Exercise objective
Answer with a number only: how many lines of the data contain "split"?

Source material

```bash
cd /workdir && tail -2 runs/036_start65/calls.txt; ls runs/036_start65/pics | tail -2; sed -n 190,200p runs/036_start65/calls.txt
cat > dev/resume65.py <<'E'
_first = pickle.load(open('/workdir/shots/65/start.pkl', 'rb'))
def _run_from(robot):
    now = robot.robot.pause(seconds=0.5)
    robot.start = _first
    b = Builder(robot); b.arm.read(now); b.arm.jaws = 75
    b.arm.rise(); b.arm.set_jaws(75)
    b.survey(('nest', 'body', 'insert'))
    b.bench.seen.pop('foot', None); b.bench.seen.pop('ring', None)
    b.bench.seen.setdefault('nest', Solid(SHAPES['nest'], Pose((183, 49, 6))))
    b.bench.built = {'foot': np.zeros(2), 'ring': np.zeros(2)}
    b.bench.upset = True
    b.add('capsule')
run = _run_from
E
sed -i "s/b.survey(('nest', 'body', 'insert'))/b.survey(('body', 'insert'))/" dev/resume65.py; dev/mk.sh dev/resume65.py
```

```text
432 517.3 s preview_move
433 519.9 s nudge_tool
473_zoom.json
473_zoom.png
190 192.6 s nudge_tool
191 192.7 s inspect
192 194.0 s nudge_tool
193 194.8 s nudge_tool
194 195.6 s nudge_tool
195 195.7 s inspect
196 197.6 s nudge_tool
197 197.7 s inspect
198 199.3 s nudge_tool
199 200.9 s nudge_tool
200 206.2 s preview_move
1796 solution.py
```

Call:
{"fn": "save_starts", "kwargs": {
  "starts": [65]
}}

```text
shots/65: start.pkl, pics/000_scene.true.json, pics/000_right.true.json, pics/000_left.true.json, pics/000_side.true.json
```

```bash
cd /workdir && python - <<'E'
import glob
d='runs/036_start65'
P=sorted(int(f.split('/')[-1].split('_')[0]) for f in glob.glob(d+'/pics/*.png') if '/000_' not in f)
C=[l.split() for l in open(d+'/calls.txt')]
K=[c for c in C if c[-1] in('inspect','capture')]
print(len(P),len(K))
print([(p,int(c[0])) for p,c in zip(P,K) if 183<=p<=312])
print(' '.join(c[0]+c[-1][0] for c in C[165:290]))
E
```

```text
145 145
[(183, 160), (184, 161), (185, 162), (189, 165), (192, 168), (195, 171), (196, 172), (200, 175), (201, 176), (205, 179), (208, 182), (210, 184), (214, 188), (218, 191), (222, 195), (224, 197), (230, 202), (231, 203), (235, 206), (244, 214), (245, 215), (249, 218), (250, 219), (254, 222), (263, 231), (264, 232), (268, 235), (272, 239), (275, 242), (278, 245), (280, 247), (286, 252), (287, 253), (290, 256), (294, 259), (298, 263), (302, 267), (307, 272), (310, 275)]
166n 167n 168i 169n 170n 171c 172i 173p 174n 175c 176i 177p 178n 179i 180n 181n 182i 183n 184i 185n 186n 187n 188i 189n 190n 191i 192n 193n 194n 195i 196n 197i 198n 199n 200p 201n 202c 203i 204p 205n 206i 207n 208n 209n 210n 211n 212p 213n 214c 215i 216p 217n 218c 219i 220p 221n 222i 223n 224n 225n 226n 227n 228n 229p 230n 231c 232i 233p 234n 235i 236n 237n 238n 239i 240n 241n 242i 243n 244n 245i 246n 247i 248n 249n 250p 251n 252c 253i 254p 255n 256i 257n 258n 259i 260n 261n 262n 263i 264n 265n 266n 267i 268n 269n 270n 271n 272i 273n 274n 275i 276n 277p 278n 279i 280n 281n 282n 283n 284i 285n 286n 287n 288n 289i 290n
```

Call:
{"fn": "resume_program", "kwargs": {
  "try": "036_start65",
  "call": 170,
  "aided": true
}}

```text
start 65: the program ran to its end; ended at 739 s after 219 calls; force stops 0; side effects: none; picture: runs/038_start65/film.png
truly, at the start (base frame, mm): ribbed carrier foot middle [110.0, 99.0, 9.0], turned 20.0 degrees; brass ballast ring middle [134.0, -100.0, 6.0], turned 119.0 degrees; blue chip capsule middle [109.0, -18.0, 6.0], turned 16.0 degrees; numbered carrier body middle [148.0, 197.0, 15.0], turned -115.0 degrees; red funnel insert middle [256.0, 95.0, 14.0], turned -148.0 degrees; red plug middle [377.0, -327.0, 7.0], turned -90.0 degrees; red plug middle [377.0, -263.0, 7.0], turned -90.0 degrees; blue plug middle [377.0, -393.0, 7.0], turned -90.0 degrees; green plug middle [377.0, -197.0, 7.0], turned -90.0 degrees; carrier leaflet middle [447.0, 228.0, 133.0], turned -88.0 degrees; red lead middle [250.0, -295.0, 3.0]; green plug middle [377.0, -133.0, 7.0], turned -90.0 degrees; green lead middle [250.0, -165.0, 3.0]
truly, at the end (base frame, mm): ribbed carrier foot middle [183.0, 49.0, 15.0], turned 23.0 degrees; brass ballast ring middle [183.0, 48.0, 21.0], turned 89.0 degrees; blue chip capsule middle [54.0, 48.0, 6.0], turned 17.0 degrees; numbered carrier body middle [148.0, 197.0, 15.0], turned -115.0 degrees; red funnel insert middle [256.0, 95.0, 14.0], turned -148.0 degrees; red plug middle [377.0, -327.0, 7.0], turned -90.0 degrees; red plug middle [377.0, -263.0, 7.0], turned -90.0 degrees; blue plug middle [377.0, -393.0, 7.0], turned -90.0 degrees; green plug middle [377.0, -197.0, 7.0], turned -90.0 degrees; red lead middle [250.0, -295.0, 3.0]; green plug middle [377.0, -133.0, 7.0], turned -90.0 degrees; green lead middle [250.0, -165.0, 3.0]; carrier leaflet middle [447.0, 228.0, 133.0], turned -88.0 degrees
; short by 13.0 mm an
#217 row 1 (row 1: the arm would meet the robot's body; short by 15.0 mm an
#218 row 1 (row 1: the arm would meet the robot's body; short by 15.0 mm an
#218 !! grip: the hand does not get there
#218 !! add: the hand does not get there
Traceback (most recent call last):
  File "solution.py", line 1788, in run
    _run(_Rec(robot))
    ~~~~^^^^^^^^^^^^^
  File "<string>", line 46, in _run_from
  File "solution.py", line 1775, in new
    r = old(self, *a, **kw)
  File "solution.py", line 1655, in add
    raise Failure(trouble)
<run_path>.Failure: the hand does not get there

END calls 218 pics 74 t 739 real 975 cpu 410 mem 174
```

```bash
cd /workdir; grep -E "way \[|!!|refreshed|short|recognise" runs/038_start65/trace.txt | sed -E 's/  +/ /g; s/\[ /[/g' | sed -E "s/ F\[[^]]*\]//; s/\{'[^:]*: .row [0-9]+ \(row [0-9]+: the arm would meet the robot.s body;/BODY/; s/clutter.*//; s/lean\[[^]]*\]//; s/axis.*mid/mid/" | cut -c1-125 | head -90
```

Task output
2